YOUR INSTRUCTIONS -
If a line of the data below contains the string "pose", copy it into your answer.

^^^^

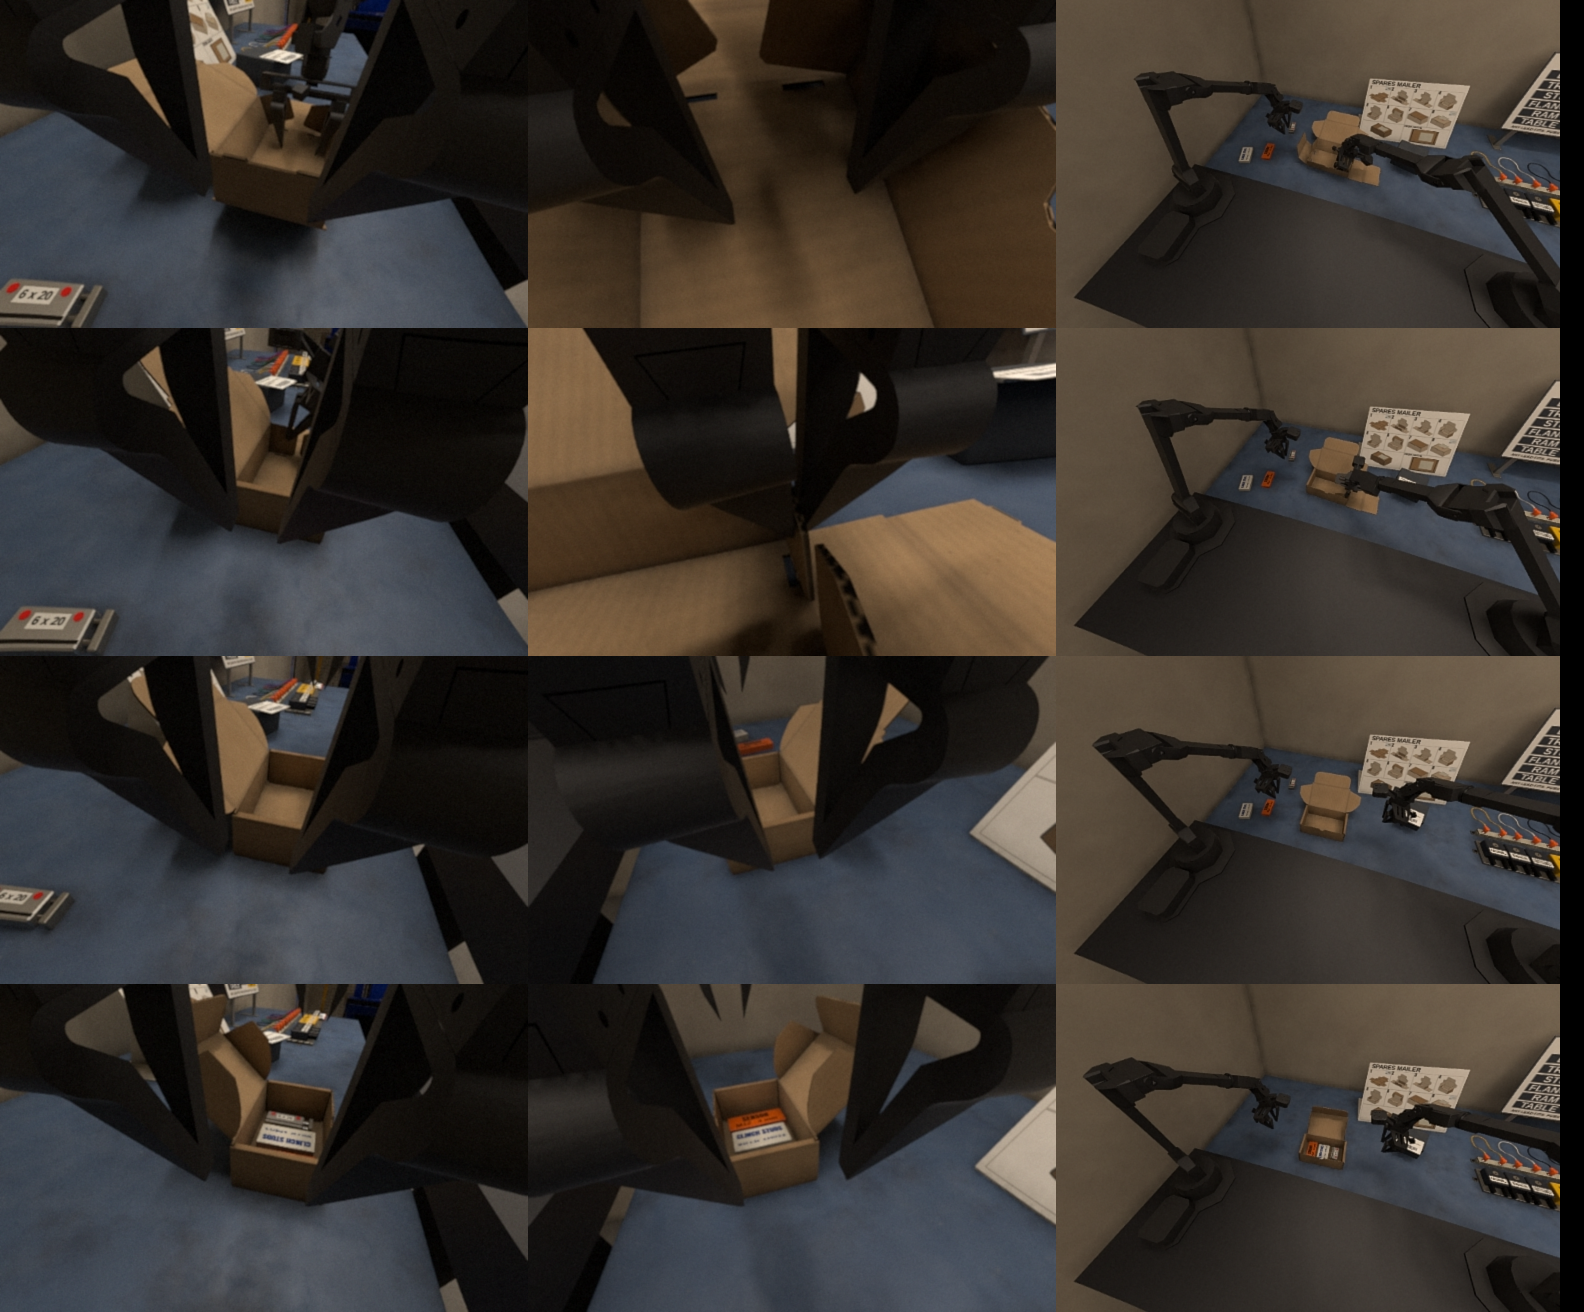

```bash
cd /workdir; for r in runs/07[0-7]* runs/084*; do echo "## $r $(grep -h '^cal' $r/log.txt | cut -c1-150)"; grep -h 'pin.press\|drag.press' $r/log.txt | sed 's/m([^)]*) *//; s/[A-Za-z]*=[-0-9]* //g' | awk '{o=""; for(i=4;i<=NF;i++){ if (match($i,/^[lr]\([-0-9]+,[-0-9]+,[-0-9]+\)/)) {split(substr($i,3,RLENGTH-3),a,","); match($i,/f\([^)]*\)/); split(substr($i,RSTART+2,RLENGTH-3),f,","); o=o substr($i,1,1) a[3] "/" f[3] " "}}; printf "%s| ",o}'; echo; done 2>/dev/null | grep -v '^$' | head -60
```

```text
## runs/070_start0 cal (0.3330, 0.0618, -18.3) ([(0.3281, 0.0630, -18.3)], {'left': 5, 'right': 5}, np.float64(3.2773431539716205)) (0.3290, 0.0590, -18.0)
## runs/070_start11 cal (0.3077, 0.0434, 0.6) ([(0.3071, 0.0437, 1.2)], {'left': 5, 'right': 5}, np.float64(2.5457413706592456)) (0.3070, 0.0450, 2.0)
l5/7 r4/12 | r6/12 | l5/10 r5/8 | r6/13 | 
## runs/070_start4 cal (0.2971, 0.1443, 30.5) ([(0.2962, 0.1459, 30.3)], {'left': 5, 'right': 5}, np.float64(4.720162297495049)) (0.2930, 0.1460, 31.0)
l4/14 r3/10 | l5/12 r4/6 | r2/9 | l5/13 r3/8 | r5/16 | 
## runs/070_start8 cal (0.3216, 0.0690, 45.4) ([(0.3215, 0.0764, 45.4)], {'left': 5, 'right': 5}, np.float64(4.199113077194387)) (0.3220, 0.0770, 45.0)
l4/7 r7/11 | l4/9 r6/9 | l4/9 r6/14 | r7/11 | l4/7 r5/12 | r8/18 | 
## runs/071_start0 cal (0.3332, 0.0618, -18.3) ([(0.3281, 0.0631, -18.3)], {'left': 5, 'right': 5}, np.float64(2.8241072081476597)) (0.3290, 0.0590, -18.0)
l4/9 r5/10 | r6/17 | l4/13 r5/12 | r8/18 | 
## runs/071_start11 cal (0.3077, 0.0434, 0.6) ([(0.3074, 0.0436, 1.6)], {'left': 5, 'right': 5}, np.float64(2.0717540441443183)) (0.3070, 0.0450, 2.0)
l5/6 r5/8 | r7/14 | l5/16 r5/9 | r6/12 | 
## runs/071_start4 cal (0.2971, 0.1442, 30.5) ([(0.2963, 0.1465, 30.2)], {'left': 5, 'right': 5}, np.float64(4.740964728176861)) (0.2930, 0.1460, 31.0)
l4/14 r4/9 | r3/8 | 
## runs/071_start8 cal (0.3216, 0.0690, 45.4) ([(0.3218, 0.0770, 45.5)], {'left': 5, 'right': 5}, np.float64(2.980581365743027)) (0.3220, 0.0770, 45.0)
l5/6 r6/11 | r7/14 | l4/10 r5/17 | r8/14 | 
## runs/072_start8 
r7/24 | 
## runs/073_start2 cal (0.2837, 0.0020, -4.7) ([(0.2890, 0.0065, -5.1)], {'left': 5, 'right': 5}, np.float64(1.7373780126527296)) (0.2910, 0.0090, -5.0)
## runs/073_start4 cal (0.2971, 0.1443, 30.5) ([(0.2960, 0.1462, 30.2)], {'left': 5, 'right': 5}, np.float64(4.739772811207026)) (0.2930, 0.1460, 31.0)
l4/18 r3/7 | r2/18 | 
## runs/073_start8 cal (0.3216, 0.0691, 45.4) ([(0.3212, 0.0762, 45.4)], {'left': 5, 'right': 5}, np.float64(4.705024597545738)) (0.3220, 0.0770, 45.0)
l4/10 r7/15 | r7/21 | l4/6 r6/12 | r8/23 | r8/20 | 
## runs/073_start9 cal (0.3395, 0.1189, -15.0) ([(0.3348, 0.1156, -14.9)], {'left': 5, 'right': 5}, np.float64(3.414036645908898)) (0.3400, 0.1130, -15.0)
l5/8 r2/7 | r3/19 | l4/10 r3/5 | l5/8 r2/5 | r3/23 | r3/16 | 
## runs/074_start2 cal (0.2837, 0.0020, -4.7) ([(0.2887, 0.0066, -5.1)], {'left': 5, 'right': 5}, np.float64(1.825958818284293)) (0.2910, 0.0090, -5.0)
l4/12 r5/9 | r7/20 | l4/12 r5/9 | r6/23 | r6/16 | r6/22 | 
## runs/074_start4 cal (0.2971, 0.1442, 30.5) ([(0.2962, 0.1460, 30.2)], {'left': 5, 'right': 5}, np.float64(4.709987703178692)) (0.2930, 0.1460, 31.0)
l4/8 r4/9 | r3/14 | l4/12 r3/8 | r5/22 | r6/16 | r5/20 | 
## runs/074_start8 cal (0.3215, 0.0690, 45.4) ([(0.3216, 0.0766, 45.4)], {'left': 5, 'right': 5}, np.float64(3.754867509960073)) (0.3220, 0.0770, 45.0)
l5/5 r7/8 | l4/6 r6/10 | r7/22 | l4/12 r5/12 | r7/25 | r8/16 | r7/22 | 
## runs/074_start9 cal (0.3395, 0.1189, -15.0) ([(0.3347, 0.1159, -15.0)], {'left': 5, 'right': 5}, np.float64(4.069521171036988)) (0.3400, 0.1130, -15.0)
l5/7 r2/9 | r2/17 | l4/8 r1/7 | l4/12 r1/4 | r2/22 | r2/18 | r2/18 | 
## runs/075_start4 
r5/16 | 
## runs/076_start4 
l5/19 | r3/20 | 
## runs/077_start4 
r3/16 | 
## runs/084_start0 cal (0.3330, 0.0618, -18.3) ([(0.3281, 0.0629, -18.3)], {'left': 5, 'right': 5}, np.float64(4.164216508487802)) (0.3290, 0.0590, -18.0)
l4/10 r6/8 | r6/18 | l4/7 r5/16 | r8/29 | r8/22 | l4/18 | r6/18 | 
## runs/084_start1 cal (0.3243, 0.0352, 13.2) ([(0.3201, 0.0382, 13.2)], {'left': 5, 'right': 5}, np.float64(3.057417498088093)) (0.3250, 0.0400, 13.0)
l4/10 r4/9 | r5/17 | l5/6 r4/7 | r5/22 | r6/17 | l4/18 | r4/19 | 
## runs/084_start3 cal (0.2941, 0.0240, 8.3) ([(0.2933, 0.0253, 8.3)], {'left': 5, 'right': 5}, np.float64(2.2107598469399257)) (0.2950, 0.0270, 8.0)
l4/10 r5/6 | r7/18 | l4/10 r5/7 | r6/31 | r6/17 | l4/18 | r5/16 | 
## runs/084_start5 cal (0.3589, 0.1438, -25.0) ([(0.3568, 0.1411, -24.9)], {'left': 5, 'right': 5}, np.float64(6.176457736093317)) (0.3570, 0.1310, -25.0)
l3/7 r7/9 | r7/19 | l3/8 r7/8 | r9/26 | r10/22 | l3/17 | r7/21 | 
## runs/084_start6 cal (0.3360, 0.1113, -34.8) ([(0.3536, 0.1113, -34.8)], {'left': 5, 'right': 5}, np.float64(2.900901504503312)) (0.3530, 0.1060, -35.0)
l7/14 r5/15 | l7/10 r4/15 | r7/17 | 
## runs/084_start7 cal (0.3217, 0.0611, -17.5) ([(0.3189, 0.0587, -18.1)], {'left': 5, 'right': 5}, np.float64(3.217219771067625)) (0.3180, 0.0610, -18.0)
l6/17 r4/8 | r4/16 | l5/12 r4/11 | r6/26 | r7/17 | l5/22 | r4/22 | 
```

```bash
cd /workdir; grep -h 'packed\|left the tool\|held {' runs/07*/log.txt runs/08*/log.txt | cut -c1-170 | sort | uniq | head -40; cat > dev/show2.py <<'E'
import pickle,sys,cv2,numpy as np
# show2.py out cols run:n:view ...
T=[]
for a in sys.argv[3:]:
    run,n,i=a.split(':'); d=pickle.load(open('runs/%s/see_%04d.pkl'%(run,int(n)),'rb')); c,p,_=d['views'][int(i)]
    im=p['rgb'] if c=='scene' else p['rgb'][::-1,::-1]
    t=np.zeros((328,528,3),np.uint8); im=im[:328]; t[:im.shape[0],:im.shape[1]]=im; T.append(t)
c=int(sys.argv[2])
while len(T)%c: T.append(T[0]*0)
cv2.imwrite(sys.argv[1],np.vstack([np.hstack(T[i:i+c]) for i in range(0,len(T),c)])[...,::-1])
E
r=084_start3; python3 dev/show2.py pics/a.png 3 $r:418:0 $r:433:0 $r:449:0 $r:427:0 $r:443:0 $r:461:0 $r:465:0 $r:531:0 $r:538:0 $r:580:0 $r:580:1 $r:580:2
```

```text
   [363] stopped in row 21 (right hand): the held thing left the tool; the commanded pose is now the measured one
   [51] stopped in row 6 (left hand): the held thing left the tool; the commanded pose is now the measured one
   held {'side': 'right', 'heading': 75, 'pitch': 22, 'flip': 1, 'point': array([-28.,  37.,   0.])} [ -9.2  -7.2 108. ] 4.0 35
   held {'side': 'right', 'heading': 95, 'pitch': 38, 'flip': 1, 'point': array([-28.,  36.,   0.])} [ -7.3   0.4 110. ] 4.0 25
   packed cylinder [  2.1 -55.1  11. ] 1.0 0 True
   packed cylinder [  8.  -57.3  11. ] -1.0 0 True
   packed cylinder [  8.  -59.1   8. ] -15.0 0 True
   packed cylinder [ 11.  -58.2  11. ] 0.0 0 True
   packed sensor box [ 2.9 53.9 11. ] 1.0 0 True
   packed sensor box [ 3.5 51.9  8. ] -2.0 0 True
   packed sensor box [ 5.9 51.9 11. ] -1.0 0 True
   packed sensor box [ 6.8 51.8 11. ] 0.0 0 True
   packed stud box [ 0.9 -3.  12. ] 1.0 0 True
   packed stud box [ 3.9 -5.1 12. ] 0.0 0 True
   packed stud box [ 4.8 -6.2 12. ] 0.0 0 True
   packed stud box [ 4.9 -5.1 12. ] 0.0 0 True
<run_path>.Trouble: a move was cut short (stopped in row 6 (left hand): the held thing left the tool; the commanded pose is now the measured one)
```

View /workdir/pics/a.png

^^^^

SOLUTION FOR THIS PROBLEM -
   [363] stopped in row 21 (right hand): the held thing left the tool; the commanded pose is now the measured one
   [51] stopped in row 6 (left hand): the held thing left the tool; the commanded pose is now the measured one
<run_path>.Trouble: a move was cut short (stopped in row 6 (left hand): the held thing left the tool; the commanded pose is now the measured one)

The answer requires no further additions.